Pedoman politik bagi pemerintahan
hindia belanda terhadap hukum di Indonesia terdapat dalam pasal 131, I.S yang
sebelumnya terdapat pada pasal 75 RR (Regeringsreglement) yang pokok-pokonya
dapat dijelaskan sebagai berikut :
- Hukum perdata dan hukum dagang
(begitu pula hukum pidana serta hukum acara perdata dan hukum acara pidana
harus ditetapkan dalam kitab undang-undang atau dikodifikasi);
- Bagi mereka yang masuk dalam
golongan bangsa eropa harus dianut perundang-undangan yang berlaku di
negeri belanda (sesuai azas konkordasi);
- Bagi mereka yang masuk dalam
golongan bangsa Indonesia dan timur asing jika ternyata kebutuhan
kemasyarakatan mereka menghendakinya;
- Orang Indonesia asli dan timur
asing, selama mereka belum ditundukkan dibawah suatu peraturan bersama
dengan suatu bangsa eropa sebelum hukum untuk bangsa Indonesia ditulis
dalam undang-undang, bagi mereka hukum yang berlaku adalah hukum adat.

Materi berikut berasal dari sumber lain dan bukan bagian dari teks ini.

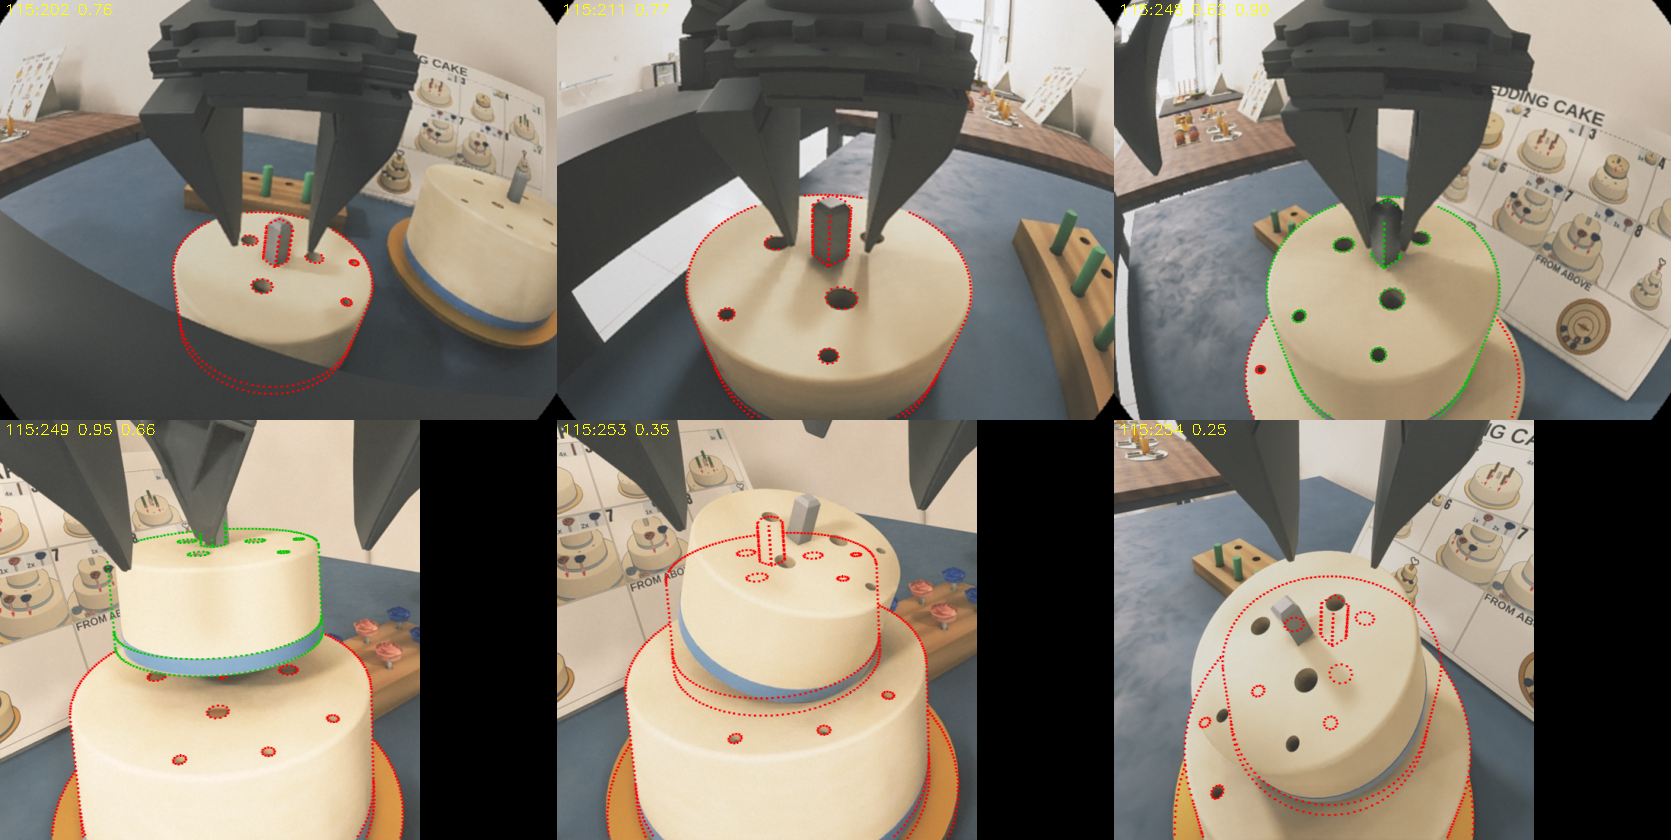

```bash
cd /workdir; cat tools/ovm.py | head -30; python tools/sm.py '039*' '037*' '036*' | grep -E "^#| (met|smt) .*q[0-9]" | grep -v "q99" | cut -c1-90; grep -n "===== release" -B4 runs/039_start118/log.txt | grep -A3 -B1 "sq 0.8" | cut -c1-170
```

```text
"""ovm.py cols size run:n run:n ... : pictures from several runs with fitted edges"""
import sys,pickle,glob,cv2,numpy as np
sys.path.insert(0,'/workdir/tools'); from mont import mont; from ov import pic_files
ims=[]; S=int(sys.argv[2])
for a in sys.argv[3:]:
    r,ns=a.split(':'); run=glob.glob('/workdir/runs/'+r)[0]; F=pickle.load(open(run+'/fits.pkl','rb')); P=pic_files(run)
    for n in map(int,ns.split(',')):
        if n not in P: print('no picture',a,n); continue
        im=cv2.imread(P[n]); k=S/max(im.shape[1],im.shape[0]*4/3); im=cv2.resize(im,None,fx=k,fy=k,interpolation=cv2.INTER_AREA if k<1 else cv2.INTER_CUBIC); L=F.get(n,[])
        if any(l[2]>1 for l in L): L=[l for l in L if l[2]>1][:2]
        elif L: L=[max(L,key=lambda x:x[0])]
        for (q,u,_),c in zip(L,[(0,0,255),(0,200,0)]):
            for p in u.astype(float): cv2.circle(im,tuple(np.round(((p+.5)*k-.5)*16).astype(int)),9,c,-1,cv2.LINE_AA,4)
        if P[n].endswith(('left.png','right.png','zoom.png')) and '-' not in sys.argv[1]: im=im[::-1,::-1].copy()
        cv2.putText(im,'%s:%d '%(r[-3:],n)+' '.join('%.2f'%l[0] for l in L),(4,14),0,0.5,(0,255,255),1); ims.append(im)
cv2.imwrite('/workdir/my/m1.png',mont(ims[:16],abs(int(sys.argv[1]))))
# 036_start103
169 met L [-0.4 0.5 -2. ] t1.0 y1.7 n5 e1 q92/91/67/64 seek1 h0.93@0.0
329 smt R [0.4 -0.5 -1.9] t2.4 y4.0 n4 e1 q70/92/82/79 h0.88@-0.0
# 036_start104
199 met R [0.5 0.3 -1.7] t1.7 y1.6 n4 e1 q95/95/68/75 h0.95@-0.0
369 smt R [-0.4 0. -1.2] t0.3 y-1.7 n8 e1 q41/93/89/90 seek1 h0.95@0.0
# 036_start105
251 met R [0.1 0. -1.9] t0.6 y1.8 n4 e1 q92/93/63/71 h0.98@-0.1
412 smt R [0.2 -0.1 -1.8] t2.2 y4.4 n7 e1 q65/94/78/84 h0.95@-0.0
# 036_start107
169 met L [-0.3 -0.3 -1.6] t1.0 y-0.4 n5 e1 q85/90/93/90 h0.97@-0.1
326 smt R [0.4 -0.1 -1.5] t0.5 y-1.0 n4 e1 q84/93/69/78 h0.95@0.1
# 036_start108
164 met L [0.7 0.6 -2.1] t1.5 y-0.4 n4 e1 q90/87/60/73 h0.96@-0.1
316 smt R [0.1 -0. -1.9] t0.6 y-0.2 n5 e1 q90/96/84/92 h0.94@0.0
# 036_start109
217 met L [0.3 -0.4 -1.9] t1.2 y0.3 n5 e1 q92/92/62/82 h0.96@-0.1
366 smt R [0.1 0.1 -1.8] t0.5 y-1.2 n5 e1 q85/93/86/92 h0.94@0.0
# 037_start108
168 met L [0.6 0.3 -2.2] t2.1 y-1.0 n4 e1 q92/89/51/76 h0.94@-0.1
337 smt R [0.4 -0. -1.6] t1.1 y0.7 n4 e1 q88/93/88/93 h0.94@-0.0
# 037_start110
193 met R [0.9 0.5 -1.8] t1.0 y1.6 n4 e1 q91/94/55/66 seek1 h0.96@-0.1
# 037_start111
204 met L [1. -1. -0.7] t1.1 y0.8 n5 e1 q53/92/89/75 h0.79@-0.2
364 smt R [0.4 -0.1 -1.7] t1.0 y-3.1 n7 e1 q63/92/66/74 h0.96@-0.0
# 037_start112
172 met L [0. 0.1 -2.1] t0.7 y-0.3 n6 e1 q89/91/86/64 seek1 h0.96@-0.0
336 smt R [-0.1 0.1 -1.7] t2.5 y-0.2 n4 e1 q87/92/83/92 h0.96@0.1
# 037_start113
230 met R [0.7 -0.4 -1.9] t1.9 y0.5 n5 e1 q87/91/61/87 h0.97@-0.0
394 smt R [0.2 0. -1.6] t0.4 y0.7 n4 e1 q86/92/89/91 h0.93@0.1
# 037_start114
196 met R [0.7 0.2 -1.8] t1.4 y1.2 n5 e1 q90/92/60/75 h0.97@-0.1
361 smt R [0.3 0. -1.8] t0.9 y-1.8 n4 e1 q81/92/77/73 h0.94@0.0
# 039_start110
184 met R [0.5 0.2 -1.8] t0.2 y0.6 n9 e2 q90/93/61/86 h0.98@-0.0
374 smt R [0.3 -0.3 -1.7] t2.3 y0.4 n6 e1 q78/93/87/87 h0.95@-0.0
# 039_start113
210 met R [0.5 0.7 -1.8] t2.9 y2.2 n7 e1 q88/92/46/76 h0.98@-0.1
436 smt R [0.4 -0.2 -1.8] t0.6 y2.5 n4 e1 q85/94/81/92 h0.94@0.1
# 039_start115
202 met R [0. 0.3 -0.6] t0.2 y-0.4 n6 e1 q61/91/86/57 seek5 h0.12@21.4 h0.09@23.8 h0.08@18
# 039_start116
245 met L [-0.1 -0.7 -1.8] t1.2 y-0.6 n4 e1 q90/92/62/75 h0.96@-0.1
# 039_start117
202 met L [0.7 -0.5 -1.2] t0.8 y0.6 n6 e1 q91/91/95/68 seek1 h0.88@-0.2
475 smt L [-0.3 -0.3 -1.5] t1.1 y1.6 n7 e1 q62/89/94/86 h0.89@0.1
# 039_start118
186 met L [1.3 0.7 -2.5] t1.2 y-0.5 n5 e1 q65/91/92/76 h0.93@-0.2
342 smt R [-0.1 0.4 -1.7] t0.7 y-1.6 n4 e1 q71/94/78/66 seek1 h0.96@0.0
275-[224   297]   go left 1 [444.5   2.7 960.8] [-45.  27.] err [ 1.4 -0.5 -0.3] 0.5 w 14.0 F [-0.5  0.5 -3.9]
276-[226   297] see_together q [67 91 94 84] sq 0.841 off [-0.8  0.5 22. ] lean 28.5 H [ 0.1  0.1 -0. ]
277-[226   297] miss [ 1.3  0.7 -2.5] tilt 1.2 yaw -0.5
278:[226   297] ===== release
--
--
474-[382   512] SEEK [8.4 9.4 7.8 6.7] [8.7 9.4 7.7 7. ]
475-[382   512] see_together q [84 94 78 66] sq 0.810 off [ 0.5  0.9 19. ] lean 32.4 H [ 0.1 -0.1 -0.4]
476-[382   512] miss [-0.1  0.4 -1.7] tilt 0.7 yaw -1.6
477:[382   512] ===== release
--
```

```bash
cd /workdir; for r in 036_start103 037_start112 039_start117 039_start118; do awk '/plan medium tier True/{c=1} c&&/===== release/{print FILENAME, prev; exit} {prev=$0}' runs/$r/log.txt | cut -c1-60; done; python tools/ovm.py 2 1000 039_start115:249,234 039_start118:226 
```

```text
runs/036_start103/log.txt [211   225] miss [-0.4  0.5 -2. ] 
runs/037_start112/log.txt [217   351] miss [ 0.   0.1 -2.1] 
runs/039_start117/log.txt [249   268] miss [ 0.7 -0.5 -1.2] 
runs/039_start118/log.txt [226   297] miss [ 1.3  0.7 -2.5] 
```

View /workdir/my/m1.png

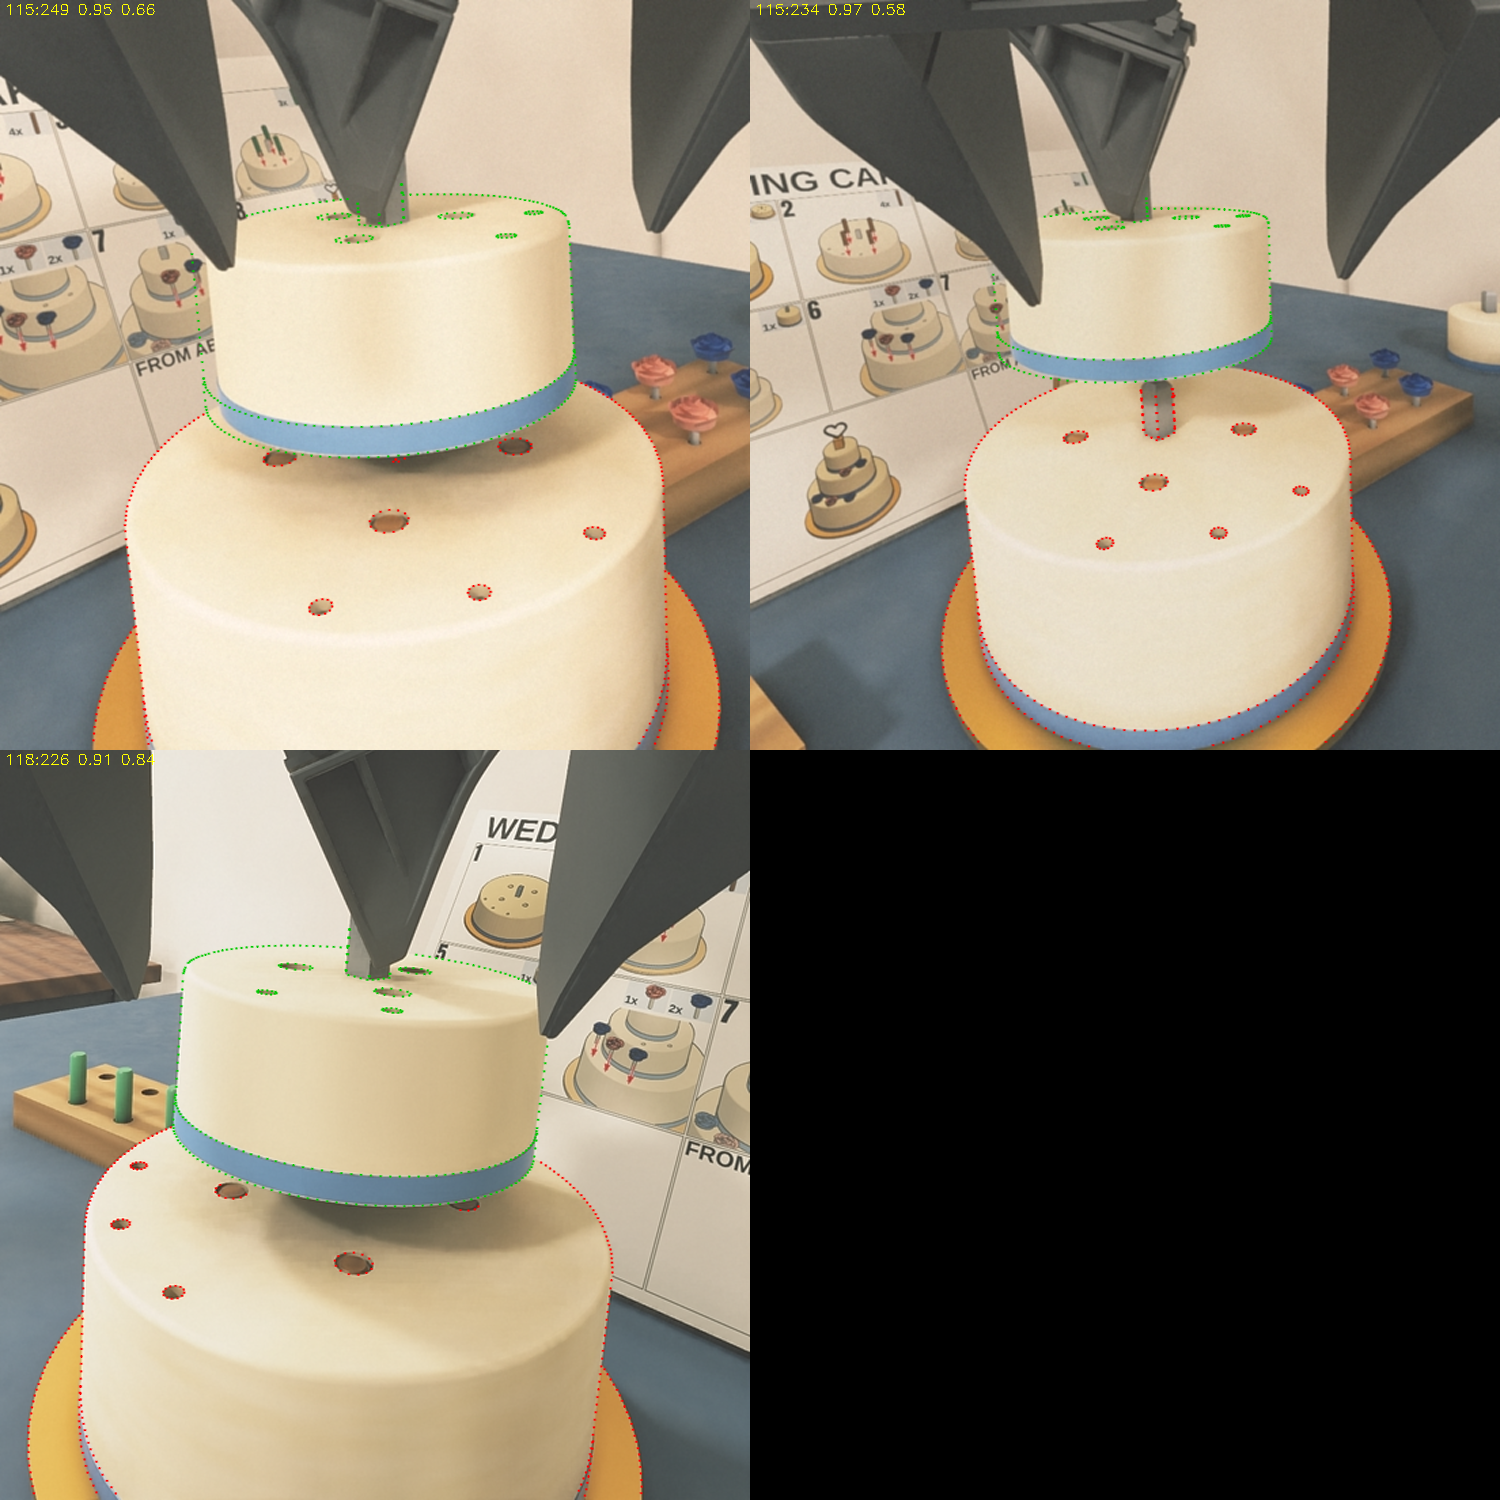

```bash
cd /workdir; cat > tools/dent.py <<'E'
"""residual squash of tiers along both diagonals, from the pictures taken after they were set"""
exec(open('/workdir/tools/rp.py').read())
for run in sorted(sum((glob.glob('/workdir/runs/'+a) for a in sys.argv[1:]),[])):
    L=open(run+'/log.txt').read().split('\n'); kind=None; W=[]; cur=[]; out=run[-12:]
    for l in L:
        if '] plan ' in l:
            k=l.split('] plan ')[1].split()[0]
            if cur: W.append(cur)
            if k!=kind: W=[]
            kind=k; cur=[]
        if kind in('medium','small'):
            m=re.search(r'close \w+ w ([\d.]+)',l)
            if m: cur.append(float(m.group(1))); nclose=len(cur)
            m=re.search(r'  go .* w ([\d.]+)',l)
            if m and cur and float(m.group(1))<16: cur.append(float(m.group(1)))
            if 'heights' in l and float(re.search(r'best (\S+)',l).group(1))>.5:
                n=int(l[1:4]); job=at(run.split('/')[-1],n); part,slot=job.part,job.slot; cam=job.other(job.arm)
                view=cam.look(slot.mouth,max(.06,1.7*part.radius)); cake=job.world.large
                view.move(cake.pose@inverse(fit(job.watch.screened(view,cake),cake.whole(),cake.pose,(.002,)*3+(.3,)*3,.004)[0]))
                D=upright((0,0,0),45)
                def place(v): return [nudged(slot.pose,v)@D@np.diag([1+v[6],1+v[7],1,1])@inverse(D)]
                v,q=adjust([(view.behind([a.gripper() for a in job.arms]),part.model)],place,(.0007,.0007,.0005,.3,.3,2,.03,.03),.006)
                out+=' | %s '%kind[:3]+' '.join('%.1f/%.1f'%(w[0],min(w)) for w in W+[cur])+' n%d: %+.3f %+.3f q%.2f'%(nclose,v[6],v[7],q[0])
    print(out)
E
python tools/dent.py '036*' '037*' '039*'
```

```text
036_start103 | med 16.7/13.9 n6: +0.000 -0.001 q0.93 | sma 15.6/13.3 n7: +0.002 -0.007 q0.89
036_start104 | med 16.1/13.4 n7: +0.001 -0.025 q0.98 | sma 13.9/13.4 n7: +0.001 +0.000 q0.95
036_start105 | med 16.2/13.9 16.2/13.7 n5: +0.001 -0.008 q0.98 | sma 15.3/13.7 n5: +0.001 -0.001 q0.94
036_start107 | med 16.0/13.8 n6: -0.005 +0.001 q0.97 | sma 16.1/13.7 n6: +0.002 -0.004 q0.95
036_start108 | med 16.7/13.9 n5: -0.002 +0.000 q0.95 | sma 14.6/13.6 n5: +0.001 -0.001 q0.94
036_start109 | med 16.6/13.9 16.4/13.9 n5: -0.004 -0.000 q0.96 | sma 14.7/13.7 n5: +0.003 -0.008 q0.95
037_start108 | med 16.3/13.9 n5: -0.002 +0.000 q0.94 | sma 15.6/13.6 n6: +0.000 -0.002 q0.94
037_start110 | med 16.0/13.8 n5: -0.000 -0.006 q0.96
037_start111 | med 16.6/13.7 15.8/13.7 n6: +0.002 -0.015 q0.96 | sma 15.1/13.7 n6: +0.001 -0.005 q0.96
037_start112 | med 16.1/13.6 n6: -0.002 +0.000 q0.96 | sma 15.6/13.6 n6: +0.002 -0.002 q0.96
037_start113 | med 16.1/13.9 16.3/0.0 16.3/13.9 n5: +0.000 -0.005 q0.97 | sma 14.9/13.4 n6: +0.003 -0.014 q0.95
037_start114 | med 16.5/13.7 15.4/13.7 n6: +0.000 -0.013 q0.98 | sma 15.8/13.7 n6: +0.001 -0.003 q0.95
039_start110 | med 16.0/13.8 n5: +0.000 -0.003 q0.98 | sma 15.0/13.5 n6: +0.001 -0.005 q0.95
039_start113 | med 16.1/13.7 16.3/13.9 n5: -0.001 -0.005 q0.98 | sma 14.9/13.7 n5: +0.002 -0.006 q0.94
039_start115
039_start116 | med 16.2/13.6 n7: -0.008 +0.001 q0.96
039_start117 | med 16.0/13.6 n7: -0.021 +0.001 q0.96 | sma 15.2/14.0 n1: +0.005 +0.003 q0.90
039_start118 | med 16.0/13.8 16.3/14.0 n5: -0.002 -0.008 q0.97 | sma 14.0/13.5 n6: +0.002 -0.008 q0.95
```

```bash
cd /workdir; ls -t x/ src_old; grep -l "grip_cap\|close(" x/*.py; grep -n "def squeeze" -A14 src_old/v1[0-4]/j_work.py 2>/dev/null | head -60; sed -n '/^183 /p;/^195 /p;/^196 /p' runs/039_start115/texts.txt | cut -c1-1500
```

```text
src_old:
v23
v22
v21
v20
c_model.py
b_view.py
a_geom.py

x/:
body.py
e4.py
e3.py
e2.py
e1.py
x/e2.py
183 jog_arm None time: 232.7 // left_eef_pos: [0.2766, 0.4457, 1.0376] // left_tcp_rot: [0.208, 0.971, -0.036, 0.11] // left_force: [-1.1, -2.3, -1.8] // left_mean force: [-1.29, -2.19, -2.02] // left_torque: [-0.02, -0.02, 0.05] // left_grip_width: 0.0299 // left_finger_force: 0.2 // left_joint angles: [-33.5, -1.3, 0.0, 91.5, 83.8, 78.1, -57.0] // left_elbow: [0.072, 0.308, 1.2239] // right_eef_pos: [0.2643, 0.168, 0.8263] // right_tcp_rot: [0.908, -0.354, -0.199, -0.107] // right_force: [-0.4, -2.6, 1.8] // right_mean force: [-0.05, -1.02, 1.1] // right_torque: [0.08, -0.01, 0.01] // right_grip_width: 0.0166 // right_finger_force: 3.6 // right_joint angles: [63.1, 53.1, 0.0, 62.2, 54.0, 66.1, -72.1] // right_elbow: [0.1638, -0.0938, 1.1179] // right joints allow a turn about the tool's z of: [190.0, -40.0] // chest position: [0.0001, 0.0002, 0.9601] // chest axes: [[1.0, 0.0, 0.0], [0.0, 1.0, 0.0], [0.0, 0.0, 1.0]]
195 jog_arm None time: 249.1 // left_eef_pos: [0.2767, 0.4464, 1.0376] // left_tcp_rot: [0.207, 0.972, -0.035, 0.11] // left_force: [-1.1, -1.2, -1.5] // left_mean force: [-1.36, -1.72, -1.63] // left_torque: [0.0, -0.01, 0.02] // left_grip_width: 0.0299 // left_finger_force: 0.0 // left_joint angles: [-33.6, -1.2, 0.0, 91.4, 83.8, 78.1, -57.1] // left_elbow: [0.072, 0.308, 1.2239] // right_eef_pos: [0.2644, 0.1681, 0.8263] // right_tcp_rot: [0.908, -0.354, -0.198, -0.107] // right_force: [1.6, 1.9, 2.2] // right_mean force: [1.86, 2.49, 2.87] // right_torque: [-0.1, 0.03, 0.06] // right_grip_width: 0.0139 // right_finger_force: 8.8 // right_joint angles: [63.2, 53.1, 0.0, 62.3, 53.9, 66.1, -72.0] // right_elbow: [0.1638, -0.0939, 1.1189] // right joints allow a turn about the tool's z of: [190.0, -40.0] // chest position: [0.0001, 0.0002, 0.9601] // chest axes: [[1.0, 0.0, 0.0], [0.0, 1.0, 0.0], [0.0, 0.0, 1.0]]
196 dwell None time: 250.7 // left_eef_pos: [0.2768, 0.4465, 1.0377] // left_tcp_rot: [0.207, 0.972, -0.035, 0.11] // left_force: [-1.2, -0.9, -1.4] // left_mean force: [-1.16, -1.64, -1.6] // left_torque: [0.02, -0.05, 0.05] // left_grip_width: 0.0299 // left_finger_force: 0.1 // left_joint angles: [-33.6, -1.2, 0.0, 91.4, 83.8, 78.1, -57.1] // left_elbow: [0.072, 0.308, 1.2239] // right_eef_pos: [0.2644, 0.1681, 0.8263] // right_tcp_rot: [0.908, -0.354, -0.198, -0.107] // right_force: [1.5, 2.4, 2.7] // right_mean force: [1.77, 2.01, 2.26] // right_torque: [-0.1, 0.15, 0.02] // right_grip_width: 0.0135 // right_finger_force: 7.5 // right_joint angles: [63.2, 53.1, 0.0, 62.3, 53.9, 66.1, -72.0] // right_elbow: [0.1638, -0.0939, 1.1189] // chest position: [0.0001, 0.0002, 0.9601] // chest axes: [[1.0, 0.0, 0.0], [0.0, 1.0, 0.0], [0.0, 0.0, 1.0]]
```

2.2 Hukum Perdata (BW) pada Masa Penajajahan
Belanda
Sebagai Negara jajahan, maka hukum yang berlaku di
Indonesia adalah hukum bangsa penjajahan. Hal yang sama untuk hukum perdata.
Hukum perdata yang diberlakukan bangsa Belanda untuk Indonesia telah mengalami
adopsi dan perjalanan sejarah yang sangat panjang.
Pada mulanya hukum perdata Belanda dirancang oleh
suatu panitia yang dibentuk tahun 1814 yang diketuai oleh Mr.J.M Kempres
(1776-1824). Tahun 1816, Kempers menyampaikan rencana code hukum tersebut pada
pemerintah Belanda didasarkan pada hukum Belanda kuno dan diberi nama Ontwerp
Kempers. Ontwerp Kempers ini ditentang keras oleh P.Th.Nicolai, yaitu
anggota parlemen berkebangsaan Belgia dan sekaligus menjadi presiden pengadilan
Belgia. Tahun 1824 Kempers meninggal, selanjutnya penyusunan kodifikasi code
hukum diserahkan Nacolai. Akibat perubahan tersebut, dasar pembentukan hukum
perdata Belanda sebagian besar berorientasi pada code civil Perancis. Code
Civil Perancis sendiri meresepsi hukum Romawi, corpus civilis dari
Justinianus. Dengan demikian hukum perdata Belanda merupajan kombinasi dari
hukum kebiasaan / hukum belanda kuno dan
code de civil Perancis. Tahun 1838, kodifikasi hukum perdata Belanda
ditetapkan dengan Stbl. 838.
Pada tahun 1848, kodifikasi hukum perdata Belanda
diberlakukan di Indonesia dengan Stbl. 1848. Hukum ini hanya diberlakukan bagi
orang-orang Eropa dan dipersamakan dengan mereka (golongan Tiong Hoa). Tujuh
puluh tahun kemudian, yaitu pada tahun 1919, kodifikasi hukum perdata belanda
yang diberlakukan di Indonesia dipertegas lagi dengan Stbl. 1919.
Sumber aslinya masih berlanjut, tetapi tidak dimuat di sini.